Why Vendor Management Matters
I have a confession to make.
Early in my career, I sold learning management systems. And whenever a new sales opportunity came my way, I tried to answer one critical question: Who is driving this bus — the buyer or me?
It wasn’t about features, integrations, content standards, or pricing. It was about control.
I knew when buyers were in charge because they cared about vendor management. Their learning leaders showed up with executive sponsorship, approved budgets, realistic deadlines, and a clear decision process. Those opportunities were straightforward, so I willingly jumped onboard.

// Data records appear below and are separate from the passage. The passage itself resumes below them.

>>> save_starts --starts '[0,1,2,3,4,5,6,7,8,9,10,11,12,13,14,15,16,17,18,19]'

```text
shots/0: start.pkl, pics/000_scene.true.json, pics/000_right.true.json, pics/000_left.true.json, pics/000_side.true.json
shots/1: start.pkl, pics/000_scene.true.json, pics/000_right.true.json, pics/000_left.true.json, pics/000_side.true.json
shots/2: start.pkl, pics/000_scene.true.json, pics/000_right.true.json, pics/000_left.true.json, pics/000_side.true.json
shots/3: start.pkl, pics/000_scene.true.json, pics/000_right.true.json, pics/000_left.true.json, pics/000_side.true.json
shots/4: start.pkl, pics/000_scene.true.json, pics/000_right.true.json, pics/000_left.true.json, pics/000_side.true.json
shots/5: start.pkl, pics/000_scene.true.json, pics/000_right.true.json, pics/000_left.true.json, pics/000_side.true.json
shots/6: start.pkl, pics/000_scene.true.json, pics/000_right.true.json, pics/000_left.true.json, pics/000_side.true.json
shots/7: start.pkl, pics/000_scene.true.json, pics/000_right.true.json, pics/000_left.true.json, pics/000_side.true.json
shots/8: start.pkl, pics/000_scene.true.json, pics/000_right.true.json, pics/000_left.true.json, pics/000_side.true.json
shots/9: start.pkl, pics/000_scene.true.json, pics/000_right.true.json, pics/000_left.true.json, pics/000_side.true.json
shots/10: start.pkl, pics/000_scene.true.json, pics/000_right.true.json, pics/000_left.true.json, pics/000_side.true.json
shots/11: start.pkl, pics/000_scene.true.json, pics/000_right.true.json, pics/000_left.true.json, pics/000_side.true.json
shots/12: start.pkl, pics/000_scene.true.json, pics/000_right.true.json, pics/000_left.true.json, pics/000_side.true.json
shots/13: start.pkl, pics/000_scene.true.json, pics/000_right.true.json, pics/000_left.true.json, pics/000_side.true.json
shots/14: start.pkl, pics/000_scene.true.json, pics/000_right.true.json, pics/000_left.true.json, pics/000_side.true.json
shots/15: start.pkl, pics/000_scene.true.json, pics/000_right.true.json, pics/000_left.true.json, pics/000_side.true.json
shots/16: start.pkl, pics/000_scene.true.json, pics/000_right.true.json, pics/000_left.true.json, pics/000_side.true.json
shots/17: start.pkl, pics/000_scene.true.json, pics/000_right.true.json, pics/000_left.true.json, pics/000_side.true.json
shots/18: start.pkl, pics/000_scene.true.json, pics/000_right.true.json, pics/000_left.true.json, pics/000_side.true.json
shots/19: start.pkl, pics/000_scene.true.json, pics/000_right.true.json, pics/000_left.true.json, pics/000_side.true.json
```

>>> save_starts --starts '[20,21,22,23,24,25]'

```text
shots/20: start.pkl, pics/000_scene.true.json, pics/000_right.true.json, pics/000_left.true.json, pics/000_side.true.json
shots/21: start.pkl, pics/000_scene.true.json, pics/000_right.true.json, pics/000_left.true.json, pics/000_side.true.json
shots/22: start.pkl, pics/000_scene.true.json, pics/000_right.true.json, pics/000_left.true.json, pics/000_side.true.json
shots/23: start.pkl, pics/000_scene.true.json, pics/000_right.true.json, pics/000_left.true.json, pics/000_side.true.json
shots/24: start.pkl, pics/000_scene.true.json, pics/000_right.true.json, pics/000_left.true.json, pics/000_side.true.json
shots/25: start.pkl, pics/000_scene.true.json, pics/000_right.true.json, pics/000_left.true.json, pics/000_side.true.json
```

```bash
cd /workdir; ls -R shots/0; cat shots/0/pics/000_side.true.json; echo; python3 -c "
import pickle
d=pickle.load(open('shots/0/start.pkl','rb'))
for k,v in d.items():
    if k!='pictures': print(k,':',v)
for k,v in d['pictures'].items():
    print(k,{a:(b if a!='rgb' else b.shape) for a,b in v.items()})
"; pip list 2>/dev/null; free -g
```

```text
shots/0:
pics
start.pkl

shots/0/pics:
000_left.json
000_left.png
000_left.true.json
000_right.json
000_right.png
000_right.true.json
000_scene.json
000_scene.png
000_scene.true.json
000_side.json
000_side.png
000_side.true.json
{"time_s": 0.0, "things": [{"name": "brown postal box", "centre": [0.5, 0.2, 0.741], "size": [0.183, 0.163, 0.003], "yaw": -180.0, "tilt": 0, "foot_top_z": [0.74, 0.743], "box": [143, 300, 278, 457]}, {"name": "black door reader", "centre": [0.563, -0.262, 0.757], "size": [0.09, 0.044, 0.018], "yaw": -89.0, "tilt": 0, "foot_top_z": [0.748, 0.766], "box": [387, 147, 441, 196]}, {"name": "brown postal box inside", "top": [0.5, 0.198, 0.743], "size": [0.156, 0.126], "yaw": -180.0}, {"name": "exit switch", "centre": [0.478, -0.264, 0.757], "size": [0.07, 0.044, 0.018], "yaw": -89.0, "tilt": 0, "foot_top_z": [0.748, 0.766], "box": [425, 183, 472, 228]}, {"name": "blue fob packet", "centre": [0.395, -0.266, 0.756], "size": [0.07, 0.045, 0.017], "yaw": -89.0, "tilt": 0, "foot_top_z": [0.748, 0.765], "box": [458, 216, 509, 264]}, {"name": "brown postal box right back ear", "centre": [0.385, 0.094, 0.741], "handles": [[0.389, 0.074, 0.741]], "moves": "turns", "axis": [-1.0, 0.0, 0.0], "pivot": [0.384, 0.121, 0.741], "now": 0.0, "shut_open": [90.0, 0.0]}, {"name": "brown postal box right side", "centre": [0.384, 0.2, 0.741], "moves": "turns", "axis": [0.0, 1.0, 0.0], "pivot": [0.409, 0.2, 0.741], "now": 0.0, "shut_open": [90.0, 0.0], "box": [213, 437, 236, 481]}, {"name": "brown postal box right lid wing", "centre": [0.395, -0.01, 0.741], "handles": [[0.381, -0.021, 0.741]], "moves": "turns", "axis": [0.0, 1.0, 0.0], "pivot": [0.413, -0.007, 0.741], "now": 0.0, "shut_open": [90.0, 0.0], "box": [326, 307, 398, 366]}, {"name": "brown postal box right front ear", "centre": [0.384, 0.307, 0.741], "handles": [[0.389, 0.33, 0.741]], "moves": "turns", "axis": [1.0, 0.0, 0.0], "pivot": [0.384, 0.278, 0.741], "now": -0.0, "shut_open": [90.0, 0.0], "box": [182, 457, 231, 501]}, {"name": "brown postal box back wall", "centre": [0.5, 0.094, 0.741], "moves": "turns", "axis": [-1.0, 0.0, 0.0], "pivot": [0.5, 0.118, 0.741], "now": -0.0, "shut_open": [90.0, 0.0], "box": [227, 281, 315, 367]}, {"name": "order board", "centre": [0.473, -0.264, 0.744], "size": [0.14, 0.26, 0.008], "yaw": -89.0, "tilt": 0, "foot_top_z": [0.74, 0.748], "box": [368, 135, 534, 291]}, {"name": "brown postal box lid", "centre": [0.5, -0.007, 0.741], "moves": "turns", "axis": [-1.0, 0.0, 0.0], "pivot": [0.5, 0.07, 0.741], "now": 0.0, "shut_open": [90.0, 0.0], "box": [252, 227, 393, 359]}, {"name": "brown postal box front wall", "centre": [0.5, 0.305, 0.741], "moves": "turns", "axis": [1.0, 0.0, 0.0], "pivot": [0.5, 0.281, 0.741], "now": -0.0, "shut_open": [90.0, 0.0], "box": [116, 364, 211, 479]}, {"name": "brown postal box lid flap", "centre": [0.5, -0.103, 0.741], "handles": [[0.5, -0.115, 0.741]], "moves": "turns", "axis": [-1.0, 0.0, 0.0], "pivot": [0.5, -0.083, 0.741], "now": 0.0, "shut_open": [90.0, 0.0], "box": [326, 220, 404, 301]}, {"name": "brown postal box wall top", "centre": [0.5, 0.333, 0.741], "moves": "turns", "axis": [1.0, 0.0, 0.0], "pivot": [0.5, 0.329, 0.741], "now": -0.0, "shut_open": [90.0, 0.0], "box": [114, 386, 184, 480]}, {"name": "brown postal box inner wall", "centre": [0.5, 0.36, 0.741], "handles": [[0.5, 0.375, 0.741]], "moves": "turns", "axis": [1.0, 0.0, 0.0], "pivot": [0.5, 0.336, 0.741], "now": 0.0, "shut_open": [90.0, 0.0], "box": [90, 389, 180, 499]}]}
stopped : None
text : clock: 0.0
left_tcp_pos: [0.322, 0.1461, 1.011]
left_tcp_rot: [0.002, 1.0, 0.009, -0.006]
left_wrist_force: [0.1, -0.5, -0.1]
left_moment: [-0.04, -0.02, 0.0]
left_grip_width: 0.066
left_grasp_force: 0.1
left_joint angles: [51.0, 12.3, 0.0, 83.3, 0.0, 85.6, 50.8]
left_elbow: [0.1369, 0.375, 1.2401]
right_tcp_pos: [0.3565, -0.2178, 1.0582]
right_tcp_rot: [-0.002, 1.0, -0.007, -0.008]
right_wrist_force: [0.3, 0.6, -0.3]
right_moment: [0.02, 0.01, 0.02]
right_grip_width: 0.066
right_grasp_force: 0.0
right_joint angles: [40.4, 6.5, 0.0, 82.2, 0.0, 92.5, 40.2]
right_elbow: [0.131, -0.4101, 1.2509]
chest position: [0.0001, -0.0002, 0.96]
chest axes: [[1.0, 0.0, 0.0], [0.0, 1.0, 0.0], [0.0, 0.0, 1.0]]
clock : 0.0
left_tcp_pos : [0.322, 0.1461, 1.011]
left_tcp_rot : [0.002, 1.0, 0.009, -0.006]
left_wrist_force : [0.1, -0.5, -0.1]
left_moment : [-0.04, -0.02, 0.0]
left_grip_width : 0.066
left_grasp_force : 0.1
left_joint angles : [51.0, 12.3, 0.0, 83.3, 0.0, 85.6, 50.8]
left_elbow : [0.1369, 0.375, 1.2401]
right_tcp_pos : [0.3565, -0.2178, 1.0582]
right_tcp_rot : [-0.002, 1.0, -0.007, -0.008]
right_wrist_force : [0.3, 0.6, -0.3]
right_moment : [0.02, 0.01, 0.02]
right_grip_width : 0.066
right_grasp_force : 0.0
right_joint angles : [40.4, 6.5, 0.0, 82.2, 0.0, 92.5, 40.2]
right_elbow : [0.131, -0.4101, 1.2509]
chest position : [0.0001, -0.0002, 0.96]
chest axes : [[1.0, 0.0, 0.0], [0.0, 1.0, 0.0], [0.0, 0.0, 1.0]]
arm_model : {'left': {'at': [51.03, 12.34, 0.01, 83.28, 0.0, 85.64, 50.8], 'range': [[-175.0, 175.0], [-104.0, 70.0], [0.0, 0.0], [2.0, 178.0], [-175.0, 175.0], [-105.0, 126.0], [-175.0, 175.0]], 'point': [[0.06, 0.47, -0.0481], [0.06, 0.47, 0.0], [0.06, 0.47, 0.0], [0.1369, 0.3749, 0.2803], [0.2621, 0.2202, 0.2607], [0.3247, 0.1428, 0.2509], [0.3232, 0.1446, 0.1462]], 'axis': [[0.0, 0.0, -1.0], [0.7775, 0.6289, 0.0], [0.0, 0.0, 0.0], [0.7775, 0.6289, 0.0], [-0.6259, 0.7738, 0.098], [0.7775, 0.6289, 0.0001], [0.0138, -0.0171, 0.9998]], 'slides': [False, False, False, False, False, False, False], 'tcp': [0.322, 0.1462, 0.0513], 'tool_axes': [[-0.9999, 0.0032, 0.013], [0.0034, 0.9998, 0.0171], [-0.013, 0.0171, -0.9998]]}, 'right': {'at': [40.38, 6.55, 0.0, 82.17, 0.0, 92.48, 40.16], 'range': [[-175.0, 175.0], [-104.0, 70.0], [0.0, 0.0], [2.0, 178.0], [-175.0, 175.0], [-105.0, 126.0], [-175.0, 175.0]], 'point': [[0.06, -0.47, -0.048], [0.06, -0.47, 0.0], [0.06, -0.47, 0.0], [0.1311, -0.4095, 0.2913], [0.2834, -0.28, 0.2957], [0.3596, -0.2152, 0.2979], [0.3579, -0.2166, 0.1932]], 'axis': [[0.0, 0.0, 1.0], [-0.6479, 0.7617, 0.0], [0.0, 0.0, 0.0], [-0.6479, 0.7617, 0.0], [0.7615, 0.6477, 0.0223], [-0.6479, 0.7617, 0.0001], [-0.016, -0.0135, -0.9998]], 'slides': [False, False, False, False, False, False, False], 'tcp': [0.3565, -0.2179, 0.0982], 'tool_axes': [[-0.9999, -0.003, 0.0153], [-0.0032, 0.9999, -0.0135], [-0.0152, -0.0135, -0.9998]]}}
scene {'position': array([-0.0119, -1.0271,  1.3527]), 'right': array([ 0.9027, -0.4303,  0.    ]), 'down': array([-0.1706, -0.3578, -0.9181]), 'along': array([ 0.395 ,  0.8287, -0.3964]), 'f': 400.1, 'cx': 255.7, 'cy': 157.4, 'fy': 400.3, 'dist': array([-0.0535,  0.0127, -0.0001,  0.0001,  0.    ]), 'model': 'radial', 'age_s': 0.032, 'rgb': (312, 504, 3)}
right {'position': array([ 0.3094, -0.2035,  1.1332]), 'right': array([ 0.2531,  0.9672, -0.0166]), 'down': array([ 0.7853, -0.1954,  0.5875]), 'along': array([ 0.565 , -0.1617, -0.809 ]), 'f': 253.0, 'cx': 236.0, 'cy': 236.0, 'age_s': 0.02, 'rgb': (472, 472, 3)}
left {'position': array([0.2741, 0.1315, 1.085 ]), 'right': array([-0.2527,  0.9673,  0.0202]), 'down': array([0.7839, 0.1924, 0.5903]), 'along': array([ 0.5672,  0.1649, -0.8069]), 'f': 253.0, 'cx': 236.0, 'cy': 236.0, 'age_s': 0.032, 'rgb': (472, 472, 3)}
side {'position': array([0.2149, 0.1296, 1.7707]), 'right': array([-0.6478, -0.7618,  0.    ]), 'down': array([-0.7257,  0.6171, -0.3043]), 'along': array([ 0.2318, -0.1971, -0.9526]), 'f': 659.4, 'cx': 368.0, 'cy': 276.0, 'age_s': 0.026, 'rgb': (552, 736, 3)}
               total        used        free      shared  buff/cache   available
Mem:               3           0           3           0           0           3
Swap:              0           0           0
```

But that wasn’t always the case. In fact, sometimes, nobody was driving the bus. A junior team member usually researched and shortlisted vendors, attended preliminary demos, and asked for proposals. But project details were fuzzy.
Often, I tried to fill the gap by stepping into the driver’s seat. I wanted to be helpful, but my goal was to sell a specific LMS. So naturally, my efforts always tilted in that direction.
Top Takeaways
Those sales experiences taught me a valuable lesson: The strongest LMS decisions almost always happen when organizations own the selection process. They don’t outsource strategy to vendors. Instead, they drive the bus. They define success and run the entire project, themselves. That’s where artful vendor management comes in.
Which practices lead to success? And what factors should you consider when structuring an LMS selection project? After more than 25 years on both sides of the table, here’s my best vendor management advice:
- Recognize the Buyer/Seller Experience Gap
- Treat LMS Selection as a Project
- Control Vendor Count and Control Information
- Never Forget References or the Post-Sale Experience
For details, read on…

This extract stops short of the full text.